April 30, 2018

Mandatory Arbitration: SEC Chair Clayton Still Won’t Be Pinned Down. . .

We’ve previously blogged about legislators’ efforts to pin-down SEC Chair Jay Clayton’s views on whether the agency would permit corporate bylaws compelling investors to arbitrate securities fraud claims.  Last month, Rep. Carolyn Maloney & 25 other Democratic lawmakers became the latest to take a crack at Clayton – asking him to reaffirm that “forced arbitration provisions in the corporate governance documents of public companies harms the public interest and violates the anti-waiver provisions of the federal securities laws.”

That didn’t happen. Instead, last week, she received this letter from the Chair in response. Here’s what he said would be the SEC’s approach if an IPO company sought to include such a provision in its charter:

It is my view that if we are presented with this issue in the context of a registered IPO of a U.S. company, I would expect that any decision would involve Commission action (and not be made through delegated authority) and that the Commission would give the issue full consideration in a measured and deliberative manner. Such a review would take into account various considerations, including developments in applicable law and any other relevant considerations. I have reiterated these views and sought to appropriately frame this issue and my preference for such a process in my public statements.

He added that he had “not formed a definitive view” on whether mandatory arbitration is appropriate in the context of an IPO for a U.S. company, but that the issue is “not a priority” for him. Well, Rep. Maloney, it was a good try. Also see this Kevin LaCroix blog

D&O Insurance: Do You Have What You Need?

Ahead of our upcoming webcast on D&O insurance, this Simpson Thacher memo reviews the key provisions of a D&O policy in order to help companies assess whether they have the coverages that they need. Here’s an excerpt on the complexities of coverage for SEC & other governmental investigations:

Courts continue to uphold D&O insurers’ declination of coverage for investigations by the SEC and other government investigations that do not target a specific director or officer but seek documents and interviews without specifying the alleged wrongdoing that is the focus of the investigation. Such investigations may not constitute a “Claim” under a D&O policy. Thus, there may be no coverage for the costs of complying with subpoenas and other investigative efforts.

Certain D&O policies offer provisions that afford at least some coverage. For example, policies will provide “Pre-Claim” coverage or “Noticed Investigations” coverage. Essentially, if an investigation does not constitute a Claim but later develops into a Claim, coverage will relate back to the point at which the investigation began, subject to certain limitations. Thus, the policyholder can keep track of its costs in connection with an investigation and if it turns into a Claim, those costs may be covered.

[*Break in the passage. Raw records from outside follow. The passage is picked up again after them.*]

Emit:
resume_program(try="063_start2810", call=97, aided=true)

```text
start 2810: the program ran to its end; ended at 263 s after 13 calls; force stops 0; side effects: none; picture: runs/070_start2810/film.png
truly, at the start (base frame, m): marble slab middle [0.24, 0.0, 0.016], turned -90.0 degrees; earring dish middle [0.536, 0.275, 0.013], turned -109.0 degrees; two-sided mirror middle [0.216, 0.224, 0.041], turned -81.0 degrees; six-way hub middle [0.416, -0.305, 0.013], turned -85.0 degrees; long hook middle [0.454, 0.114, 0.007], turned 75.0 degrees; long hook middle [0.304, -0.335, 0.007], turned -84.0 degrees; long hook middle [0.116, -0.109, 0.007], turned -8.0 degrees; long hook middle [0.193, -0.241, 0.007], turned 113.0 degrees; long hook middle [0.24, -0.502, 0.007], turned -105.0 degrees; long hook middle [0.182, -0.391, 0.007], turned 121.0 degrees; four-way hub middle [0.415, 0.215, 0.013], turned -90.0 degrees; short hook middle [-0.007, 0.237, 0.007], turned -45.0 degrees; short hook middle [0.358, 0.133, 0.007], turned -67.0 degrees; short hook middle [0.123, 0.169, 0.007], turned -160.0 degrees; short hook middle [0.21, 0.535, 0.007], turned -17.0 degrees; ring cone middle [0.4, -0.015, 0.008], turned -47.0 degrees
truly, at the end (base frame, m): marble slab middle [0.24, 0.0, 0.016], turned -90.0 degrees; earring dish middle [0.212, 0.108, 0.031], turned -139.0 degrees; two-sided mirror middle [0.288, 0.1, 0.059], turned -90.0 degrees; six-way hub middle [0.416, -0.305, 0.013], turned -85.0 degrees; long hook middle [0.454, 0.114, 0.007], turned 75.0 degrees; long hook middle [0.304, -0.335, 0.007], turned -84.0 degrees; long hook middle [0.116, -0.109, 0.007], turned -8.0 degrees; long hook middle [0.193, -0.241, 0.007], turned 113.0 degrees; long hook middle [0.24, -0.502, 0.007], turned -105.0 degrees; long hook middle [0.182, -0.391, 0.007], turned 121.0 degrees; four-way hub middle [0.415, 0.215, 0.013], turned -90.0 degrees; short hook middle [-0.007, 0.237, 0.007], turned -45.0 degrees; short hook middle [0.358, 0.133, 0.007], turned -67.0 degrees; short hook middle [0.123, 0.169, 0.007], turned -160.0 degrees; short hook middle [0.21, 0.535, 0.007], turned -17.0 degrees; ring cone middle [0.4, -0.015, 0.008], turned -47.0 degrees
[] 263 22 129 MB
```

Some D&O policies provide coverage for complying with SEC subpoenas and other similar investigations, e.g., in the form of “Inquiry Coverage,” which may reimburse the insured for certain costs associated with preparing and accompanying directors, officers or other covered individuals who are called in for an interview by a government agency pursuing an investigation.

Legal Proceedings Disclosure:  What If You’re the Plaintiff?

Most securities lawyers are accustomed to thinking about disclosure of legal proceedings from the perspective of a defendant.  This “SEC Institute” blog “flips the script” by discussing how ASC 450 & Item 103 of S-K apply when you’re a plaintiff in a lawsuit. This excerpt reviews Item 103’s requirements:

The language “material pending legal proceedings” does not limit the disclosure to just defendant actions. And, to reinforce this conclusion, the SEC has issued the following Compliance and Disclosure Interpretation:

Section 205. Item 103 — Legal Proceedings

205.01 The bank subsidiary of a one bank holding company initiates a lawsuit to collect a debt that exceeds 10% of the current assets of the bank and its holding company parent. Due to the unusual size of the debt, Item 103 requires disclosure of the lawsuit, even though the collection of debts is a normal incident of the bank’s business. [July 3, 2008]

This CDI also illustrates the application of the 10% disclosure threshold and an interesting interpretation about normal course of business issues. And, it clearly shows that Legal Proceedings disclosure should include material lawsuits in which the company is a plaintiff as well as a defendant.